See, Justin uses the credit card that pays you back a percentage for each charge. I use the airline card for points. Both good perks. We USED to only use the airline card, until they angered me. Angered is an understatement actually.
My mom told me that I could go anywhere for my 30th birthday. London, Ireland, Alaska-just her and me. I picked New York City. I have a facination with it. Maybe it is a Sex and the City thing, but I really love the feel of the city. Of THAT city. I had only been there twice before-once for work and once on a fantastic girls' trip with my mom in law and sisters. Both trips were just short enough to make me realize how much I was not able to do. So, I wanted to go back.
We shopped-we ate. In fact, we pictorially logged all of our meals. Here are a few of the highlights-
Found Grits in New York-and they weren't bad either!
Anyhoo-We also found Manolo. Now, you would think that the actual Manolo store would be adorned with roses and diamonds. Nope. In fact, I walked past it. It is a door with a little itty bitty sign-tiny sign. Seriously-I was looking for the store and walked past it. Have no fear, I found it after a bit of looking and did a little bit of damage. It was in doing this damage that the credit card people made me exorcist angry. They DECLINED my card in the middle of Manolo Blahnik. YES THEY DID. Why you ask? They thought the card was stolen. Now, you might think this is a nice perk-they look out for you as a customer of theirs. NO NO NO NO!!!!! I was in Target the week before (I am an equal opportunity shopper) and purchased an electronic for $400, and they declined the card then because they thought it was an excessive amount for a GROCERY STORE. WHAT?!?!?! Guess what credit card genius people? Target only started selling groceries-they have sold other things for a long time, including electronics. After 15 minutes on the phone in the check out line at Target verifying every county I have ever lived in, they allowed the transaction. So, I made a point to call and let the credit card company know that I would be in New York and that it was indeed my little self making purchases.
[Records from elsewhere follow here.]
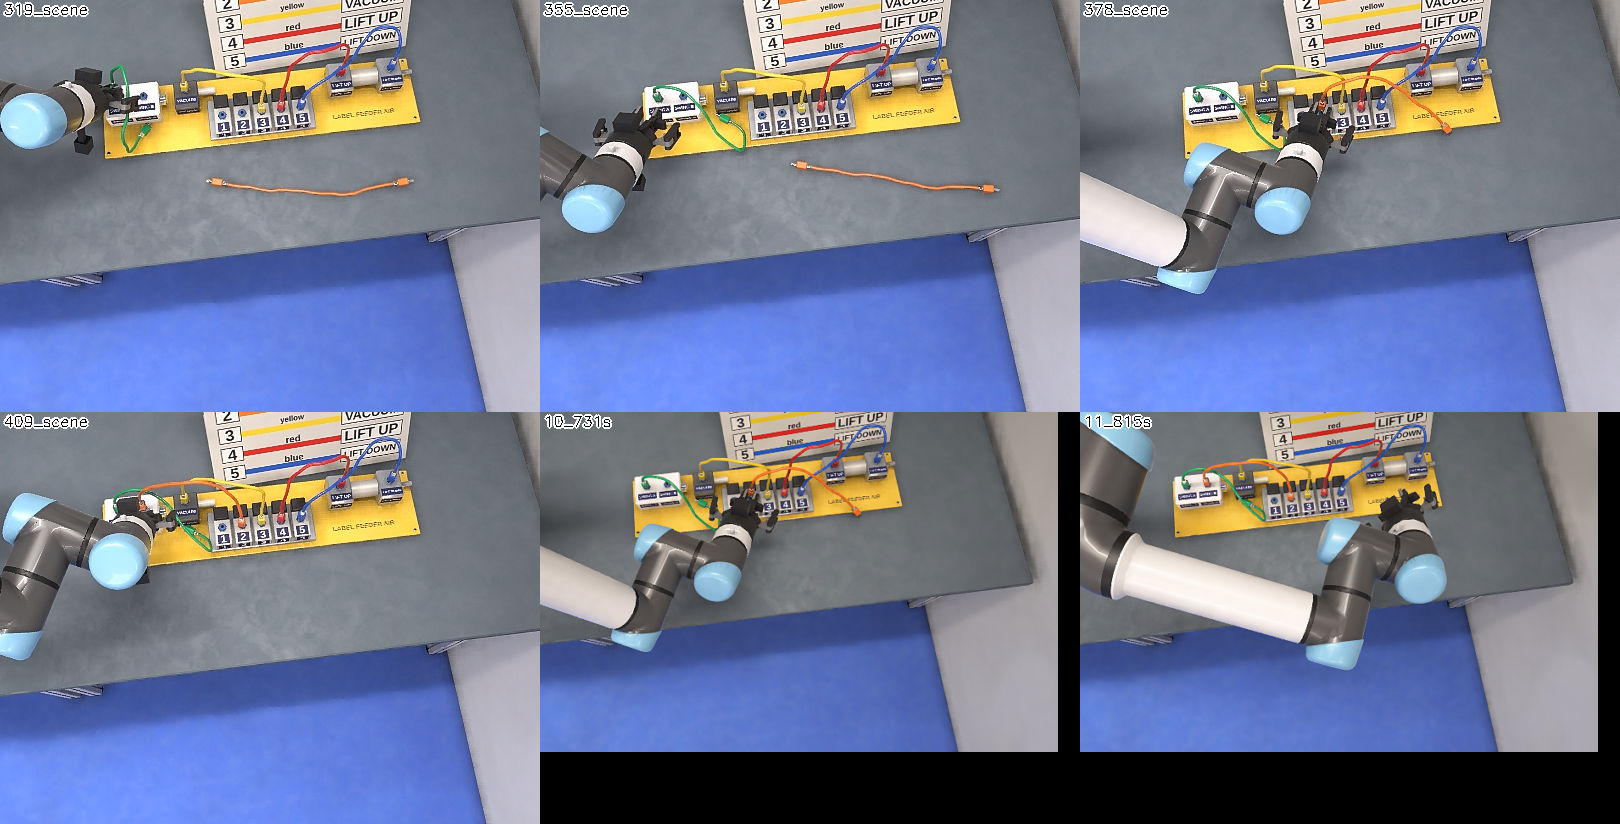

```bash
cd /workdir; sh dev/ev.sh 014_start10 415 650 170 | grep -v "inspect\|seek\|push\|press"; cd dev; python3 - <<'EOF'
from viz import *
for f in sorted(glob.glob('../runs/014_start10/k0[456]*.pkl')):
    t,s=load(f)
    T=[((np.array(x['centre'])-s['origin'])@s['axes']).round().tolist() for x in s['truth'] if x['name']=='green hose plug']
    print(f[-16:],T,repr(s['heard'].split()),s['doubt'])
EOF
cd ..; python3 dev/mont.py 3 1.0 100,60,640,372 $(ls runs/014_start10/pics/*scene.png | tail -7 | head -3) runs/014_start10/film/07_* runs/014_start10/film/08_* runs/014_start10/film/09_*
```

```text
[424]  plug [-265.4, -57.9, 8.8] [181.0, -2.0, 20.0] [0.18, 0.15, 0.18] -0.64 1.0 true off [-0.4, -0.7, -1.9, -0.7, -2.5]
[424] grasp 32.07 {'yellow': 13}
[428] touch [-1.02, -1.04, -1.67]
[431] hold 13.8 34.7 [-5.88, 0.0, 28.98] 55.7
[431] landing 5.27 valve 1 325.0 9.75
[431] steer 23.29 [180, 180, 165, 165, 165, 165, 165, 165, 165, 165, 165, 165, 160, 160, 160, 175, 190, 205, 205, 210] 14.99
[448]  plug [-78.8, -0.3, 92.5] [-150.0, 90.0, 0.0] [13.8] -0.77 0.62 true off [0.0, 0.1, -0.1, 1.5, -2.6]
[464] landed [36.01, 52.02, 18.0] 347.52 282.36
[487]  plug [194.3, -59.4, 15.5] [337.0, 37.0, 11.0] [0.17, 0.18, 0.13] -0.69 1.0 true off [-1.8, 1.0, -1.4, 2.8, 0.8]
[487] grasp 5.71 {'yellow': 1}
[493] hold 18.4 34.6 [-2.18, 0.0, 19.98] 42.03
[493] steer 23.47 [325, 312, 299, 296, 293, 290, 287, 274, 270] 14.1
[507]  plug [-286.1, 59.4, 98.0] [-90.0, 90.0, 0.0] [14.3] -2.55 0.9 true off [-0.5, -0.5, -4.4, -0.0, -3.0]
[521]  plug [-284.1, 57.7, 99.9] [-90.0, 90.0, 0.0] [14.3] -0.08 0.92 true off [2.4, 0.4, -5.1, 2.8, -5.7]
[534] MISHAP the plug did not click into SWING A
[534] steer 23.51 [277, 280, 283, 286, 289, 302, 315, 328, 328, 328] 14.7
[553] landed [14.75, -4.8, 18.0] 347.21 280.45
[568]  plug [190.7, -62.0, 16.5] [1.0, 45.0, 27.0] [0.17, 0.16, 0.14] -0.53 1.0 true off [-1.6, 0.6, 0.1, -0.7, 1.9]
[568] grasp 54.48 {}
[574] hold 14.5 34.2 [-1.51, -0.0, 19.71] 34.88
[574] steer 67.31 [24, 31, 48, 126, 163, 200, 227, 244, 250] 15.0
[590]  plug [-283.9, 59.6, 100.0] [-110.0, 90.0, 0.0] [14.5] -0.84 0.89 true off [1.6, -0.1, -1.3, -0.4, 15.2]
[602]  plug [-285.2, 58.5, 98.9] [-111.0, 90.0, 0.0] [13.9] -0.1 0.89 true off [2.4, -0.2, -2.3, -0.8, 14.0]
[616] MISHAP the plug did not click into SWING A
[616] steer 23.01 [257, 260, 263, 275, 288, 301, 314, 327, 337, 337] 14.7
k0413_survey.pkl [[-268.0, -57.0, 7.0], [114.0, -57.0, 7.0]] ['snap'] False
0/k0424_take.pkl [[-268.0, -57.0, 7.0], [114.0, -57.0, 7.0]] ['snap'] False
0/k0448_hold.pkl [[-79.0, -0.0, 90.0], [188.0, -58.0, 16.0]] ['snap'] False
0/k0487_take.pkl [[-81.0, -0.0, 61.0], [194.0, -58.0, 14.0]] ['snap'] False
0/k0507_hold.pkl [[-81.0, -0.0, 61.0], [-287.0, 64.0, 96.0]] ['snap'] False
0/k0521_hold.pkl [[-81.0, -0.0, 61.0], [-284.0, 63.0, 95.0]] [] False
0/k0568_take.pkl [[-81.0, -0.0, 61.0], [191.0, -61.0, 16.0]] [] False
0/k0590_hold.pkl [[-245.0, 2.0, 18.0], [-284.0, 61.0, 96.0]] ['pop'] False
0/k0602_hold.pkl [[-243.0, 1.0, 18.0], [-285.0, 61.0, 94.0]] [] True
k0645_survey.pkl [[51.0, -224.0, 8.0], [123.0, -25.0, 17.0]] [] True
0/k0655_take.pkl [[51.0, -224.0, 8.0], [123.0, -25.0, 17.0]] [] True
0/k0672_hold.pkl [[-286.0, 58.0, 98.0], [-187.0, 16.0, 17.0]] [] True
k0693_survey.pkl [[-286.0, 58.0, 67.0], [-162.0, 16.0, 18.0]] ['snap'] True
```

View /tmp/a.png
So, when they declined the card at Manolo, I politely excused myself to the loveliest court yard in the back of the store-yes...there is an actual little garden there!!!!...and yelled at the credit card people. It took 45 minutes and 3 phone calls for the transaction to finally go through. Talk about mortifying. Especially when a girl came in and tried on 4 pairs of shoes and told the sales clerk to send them home and pranced out. What a life. I want to go to her home and live in her closet undetected. Even after this debacle, the card was still declined at most other stores-Olive and Bette's, French Connection, Brooks Brothers...it just did not stop. So, I made sure to find a new credit card company when I got home. But, then I had a hard time giving up the airline miles. I mean, if I was not earning points, how would I get back to my favorite city to visit but not live in? So, I told myself that if it happened ONE MORE TIME, I would cancel the card. Guess what? It has not happened again-not even when traveling. I truly think they were testing me-messing with my account-so they could use my phone calls as training tools for the new folks. "Here is how to handle a completely indignant, irate customer who is being denied the most fabulous shoes in the world."
The WHOLE point of this is that Justin uses one card and I use another, and that is how that came about. So-I find this charge on his card and am very curious-he tends to be a pretty predictable charger-it is all food. And, not all kinds of food, but the same food. He eats the same things over and over and over again.
I put the description "Havoc Heli" into the google search bar. Up come these ads for this tiny little remote controlled helicopter. Seriously-this cannot be something that Justin ordered. I have never heard of this thing, and he is not a 10 year old boy. He is 34 years old and JUST had his birthday. He did NOT mention anything about wanting a Havoc Heli for a gift. The card must have been stolen. It had to have been. We are officially the victims of identity theft. We will be telling our story on tv one day. It will be about how I had to sell my Manolos to make money to cover the charges from our identity theft nightmare. We were sucked dry by people buying toys.
So, Justin gets home and I ask him, "Did you order something called a Havoc Heli?" I just know that he is going to tell me no or tell me that it is something for the yard and NOT really a mini helicopter. He just looks me right in the eye and says, "Yes." HUH? He continues, "Someone at work had one and it was the coolest thing. So, I ordered one." REALLY? First of all, what in the heck are you people doing with mini helicopters at work? Do you work in the 2nd grade at perpetual PE class? His eyes got HUGE, and he asks "Did it arrive!!??"
I say, "You just had a birthday" He says, "Yes, but this is something I wanted to do for myself. It is my birthday gift to myself."
REALLY......well, if that is how we do things.
Did I mention that my birthday is next month?